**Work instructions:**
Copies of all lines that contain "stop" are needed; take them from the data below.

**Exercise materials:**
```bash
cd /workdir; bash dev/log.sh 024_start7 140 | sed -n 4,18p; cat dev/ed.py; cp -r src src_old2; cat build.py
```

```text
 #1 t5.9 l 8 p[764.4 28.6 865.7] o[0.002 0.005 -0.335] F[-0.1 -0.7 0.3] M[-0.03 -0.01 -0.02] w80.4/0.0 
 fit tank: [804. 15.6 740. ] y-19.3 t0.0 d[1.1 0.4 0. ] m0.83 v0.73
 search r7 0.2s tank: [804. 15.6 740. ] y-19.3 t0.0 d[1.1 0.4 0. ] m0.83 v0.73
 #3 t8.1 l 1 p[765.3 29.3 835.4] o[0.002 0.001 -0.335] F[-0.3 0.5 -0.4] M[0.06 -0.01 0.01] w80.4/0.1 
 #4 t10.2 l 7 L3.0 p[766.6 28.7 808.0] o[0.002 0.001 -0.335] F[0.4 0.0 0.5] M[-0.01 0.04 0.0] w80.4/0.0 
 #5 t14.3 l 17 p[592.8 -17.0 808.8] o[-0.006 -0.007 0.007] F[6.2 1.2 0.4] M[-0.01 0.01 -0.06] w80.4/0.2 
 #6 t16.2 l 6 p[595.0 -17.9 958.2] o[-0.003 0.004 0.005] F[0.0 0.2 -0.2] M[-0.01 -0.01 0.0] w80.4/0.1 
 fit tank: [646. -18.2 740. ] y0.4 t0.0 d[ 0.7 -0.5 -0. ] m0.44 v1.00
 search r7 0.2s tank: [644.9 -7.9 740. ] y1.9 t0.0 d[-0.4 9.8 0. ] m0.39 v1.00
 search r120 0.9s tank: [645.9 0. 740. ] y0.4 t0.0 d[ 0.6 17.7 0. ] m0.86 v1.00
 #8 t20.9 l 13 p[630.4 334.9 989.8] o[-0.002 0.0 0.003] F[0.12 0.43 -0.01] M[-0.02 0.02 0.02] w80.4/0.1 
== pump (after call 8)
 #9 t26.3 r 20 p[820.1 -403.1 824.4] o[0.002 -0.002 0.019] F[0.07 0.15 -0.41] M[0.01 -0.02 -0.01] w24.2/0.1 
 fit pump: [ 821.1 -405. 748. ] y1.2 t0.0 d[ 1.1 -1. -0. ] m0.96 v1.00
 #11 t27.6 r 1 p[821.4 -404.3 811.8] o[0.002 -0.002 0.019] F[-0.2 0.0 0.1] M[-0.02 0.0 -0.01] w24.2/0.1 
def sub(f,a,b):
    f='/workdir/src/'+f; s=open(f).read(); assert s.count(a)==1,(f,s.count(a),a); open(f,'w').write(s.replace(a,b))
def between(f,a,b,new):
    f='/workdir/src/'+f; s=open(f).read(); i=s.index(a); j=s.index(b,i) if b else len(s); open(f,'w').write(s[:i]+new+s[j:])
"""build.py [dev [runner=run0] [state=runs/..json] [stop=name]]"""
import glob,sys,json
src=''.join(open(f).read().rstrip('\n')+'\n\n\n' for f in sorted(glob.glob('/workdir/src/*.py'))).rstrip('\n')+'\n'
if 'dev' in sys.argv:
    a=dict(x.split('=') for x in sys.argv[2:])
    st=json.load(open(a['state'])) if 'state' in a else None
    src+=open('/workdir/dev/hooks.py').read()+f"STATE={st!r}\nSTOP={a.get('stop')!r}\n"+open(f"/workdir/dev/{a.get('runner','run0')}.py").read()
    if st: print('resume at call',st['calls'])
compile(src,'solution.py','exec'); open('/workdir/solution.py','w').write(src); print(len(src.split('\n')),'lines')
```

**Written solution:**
"""build.py [dev [runner=run0] [state=runs/..json] [stop=name]]"""
    src+=open('/workdir/dev/hooks.py').read()+f"STATE={st!r}\nSTOP={a.get('stop')!r}\n"+open(f"/workdir/dev/{a.get('runner','run0')}.py").read()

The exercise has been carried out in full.